Мы сразу уснули, растянувшись на снопах и ими же прикрывшись. Около десяти утра мы проснулись с легкой головной болью после беспокойного сна. Щурясь, мы смотрели на небо, заполненное гулом самолетов, доносившимся, однако, откуда-то издалека, потому что ни одной машины не было видно. Мы взяли свои велосипеды. Солнце палило нещадно, словно подталкивая нас в спину ударами прикладов. Дорога была совершенно пуста. Мы находились на болотистой равнине, в районе мареммы, прерывавшейся руслом реки, через которую вел временный мост. Как раз когда мы выехали на мост, мы услышали гул самолетов. Мы нс видели, близко ли они, потому что высокие деревья закрывали обзор. «Убирайтесь отсюда, да побыстрей», — заорал сапер, оставленный здесь на посту.

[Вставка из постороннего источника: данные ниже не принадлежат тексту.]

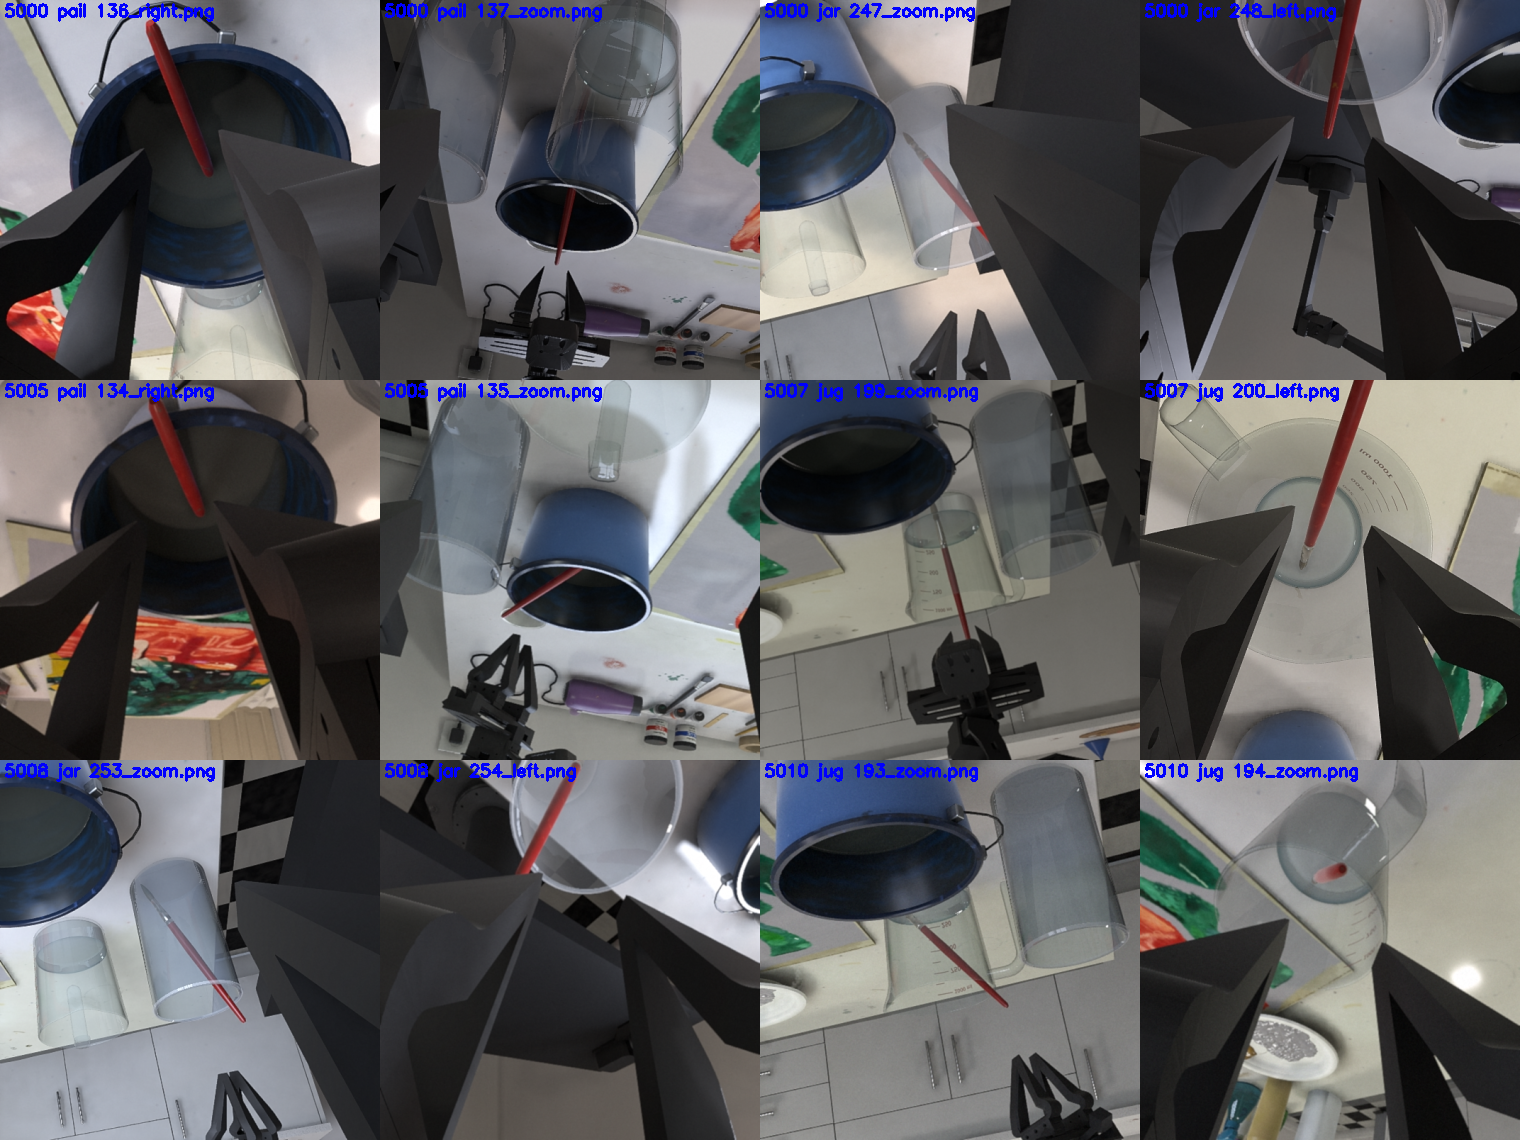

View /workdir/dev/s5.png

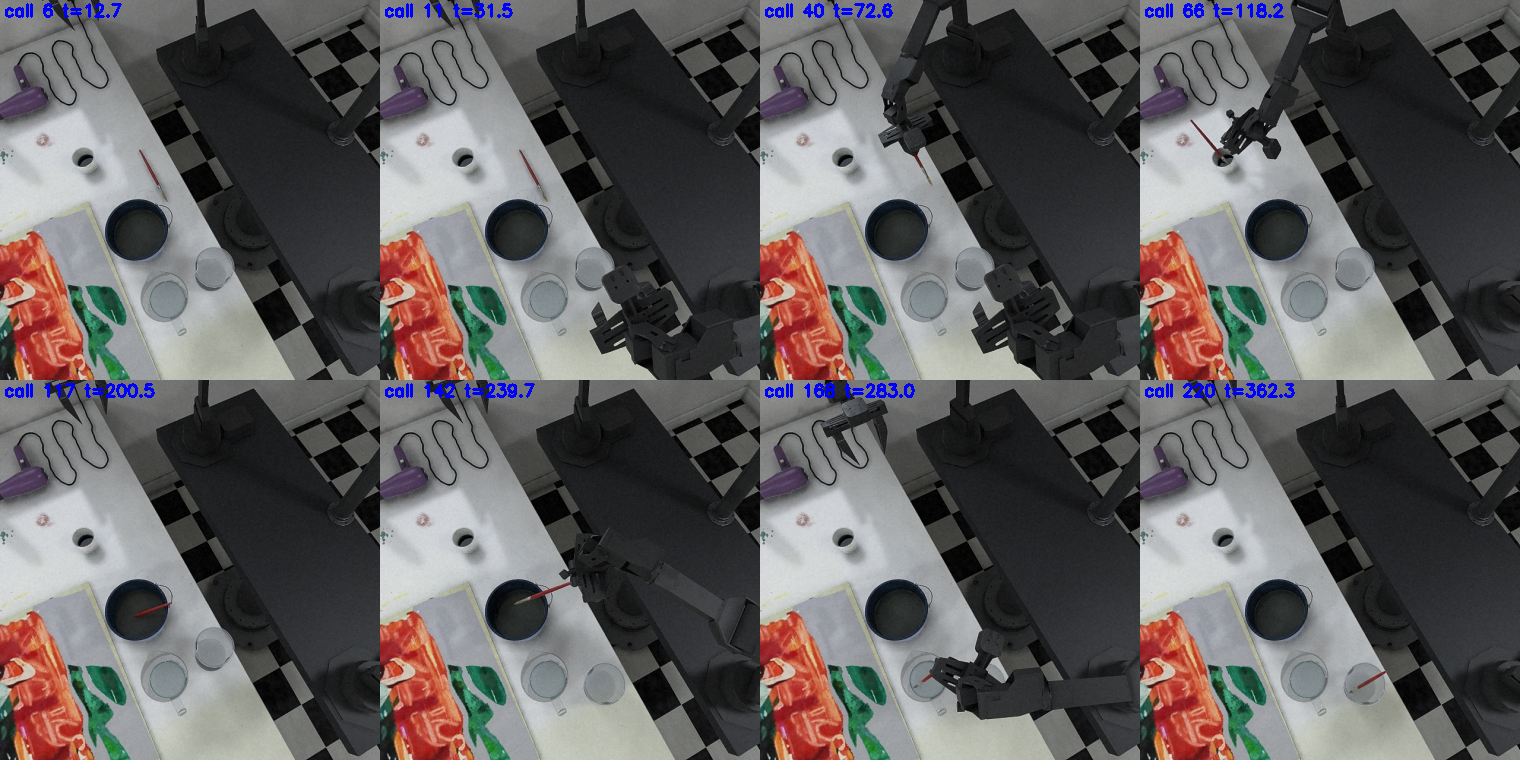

Мы крутили педали изо всех сил. Потом мы увидели звено «лайтнингов» и бросились в кювет, сорвали с ремня каски и надели па голову. Вдыхая сырой запах земли и травы, мы думали только об одном: хоть бы они не заметили наши велосипеды. Но самолеты — я имею в виду людей, сидевших в самолетах, — метили в мост и бросали бомбы ближе к тому берегу. Мы увидели, как взметнулись фонтаны земли и дыма, и облегченно вздохнули. Еще долго после того, как опасность миновала, мы оставались в кювете: доведенные пеклом до апатии, до полного изнеможения, мы наслаждались вынужденным покоем. «Встали! Двинулись!» — выдавил из себя через какое-то время Вернер, и мы с трудом поднялись.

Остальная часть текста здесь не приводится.